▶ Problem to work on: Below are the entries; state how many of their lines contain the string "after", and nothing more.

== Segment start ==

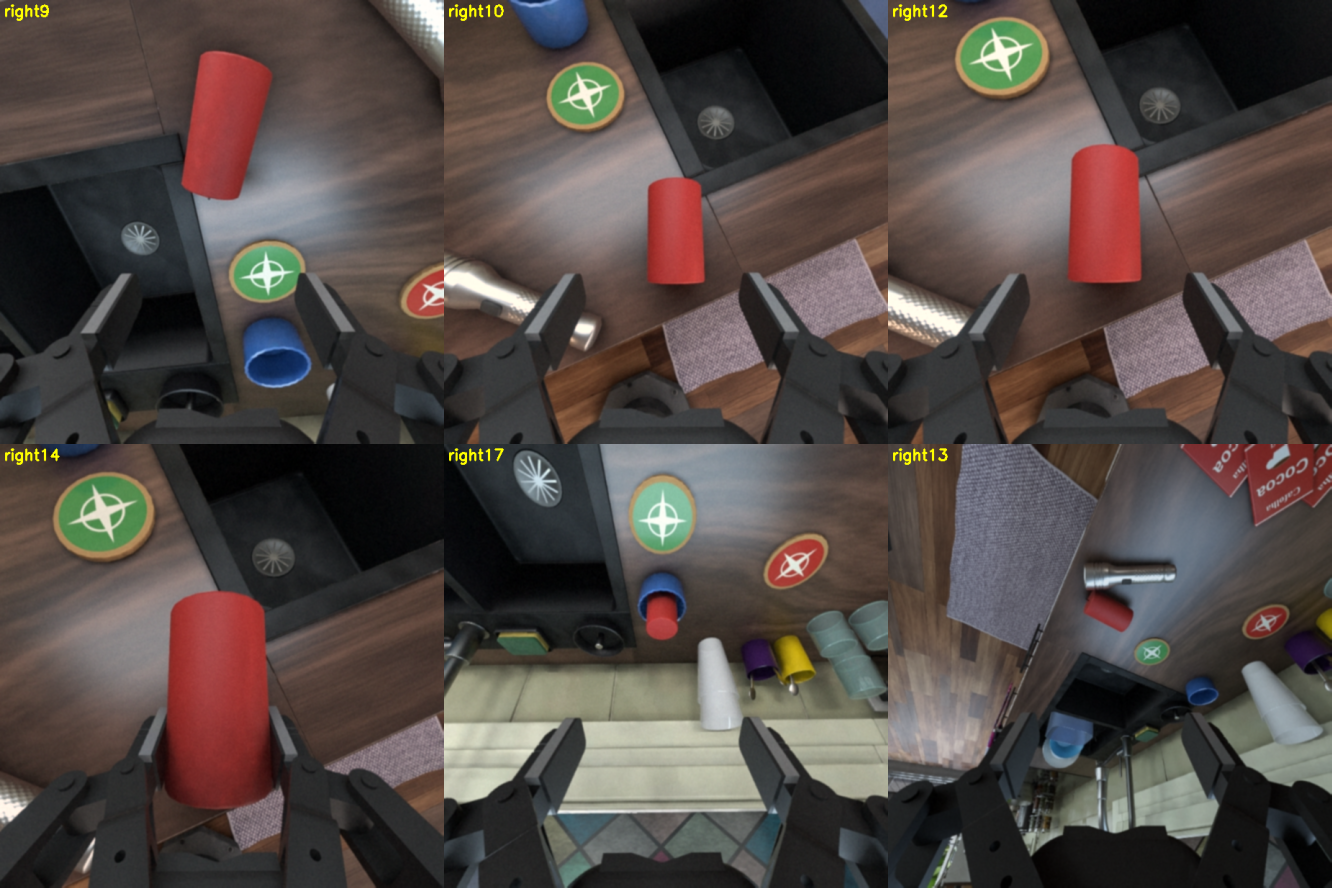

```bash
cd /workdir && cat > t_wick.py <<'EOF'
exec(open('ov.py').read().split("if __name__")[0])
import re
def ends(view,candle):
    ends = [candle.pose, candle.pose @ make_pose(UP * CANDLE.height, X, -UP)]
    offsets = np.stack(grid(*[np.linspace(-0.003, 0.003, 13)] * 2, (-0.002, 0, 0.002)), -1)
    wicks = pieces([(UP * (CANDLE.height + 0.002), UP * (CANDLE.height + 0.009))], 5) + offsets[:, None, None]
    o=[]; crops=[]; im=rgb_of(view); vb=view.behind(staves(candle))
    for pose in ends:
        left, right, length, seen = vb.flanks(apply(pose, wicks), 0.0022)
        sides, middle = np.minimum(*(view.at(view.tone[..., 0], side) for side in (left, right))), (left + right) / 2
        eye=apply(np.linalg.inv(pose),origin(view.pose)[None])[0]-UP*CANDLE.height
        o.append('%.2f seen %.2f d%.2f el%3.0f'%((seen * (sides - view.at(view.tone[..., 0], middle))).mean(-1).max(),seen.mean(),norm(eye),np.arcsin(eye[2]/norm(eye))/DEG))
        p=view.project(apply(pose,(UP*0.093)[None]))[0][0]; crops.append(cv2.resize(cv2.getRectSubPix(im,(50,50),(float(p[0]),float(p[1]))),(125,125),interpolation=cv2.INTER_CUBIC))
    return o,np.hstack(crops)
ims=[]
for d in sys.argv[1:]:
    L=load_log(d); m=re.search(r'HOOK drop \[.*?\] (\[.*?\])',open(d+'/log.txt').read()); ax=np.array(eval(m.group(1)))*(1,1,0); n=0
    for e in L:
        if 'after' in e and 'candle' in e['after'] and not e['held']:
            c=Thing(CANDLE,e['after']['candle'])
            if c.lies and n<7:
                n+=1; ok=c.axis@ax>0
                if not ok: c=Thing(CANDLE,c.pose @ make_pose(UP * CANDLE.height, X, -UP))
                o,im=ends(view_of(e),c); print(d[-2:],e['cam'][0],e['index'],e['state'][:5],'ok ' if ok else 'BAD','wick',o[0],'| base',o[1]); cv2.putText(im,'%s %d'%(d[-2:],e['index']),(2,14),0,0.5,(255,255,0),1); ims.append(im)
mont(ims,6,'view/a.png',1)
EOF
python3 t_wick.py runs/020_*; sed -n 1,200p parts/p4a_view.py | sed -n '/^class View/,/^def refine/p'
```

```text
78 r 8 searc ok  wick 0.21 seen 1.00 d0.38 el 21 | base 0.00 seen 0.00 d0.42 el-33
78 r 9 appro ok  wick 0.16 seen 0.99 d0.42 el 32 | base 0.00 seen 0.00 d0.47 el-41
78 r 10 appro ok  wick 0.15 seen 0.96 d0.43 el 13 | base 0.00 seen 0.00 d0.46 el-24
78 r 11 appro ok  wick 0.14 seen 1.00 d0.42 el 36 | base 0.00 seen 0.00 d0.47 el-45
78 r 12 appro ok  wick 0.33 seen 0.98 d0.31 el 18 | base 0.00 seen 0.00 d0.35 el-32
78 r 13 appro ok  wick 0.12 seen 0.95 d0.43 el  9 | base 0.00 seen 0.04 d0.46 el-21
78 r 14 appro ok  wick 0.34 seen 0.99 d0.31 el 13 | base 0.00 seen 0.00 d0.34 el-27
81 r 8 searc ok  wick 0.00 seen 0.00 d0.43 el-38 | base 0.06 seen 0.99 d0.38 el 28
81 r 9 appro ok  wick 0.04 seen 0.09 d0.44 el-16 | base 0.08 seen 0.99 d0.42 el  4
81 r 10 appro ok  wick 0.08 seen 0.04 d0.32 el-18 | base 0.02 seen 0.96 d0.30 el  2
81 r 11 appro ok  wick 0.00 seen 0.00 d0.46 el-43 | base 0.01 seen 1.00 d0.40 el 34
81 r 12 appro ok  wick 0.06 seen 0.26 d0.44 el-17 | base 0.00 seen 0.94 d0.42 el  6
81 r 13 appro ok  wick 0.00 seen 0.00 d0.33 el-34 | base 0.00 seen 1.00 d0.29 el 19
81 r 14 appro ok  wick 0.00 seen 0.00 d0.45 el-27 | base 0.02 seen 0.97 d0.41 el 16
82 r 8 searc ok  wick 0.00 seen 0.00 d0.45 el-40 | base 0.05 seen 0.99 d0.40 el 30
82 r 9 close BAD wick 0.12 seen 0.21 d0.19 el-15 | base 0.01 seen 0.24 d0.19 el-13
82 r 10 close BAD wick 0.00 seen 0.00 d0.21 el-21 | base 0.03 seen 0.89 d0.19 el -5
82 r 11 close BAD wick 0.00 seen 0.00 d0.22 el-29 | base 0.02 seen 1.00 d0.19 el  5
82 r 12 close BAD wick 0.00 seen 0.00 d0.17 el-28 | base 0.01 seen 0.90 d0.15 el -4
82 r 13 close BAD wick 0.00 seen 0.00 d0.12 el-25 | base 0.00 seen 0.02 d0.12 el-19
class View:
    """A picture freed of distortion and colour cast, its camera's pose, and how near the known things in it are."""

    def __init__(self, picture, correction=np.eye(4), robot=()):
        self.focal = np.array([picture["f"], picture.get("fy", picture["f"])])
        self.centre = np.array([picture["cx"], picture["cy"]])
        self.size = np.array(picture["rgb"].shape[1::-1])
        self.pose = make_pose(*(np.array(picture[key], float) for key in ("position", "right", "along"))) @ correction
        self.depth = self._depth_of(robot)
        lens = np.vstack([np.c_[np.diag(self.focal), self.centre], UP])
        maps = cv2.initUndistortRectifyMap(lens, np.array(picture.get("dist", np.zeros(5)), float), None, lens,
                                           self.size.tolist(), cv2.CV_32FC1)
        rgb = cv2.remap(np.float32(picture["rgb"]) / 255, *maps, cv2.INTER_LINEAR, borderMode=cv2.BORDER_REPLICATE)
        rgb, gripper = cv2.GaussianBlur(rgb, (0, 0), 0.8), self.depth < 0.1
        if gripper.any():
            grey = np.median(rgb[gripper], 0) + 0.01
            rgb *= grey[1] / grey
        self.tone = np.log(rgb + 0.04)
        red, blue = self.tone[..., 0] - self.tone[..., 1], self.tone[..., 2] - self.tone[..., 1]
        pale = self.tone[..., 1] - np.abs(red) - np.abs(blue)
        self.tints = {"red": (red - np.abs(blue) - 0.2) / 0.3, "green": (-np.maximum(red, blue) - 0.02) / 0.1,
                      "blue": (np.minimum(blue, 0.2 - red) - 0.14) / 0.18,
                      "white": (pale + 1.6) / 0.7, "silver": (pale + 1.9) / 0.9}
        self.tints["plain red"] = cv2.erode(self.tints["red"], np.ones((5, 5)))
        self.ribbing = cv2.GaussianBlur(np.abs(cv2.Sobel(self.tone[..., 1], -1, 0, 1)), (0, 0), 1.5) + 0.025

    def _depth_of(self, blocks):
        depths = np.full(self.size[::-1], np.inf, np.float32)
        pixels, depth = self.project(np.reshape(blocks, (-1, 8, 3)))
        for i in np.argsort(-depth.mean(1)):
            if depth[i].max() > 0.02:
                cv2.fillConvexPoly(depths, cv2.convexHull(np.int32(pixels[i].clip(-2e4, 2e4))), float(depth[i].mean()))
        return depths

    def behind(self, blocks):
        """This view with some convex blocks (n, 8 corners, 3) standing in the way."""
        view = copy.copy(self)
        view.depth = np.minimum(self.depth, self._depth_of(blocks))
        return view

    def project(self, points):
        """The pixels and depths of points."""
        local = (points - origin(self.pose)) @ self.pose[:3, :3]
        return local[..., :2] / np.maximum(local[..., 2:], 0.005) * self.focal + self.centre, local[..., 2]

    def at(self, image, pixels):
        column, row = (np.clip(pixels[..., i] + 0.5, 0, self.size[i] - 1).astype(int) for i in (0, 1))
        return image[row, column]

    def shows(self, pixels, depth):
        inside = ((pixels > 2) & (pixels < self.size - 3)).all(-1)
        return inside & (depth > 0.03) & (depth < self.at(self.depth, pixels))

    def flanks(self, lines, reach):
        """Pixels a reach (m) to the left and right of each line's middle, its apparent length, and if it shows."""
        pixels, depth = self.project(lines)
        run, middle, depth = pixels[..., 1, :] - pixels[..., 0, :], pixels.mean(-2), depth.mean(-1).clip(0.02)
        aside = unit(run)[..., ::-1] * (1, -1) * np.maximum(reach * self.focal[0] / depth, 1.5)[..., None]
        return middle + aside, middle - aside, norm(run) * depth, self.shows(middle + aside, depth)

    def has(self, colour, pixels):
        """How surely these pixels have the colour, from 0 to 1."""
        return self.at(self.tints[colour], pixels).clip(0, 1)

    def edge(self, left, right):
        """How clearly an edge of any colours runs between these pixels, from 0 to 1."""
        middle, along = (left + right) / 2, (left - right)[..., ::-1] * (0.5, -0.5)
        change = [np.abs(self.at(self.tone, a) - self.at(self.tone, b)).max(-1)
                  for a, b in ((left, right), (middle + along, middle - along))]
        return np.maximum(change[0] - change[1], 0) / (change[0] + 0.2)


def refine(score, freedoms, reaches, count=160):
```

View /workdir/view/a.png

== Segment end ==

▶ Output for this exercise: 2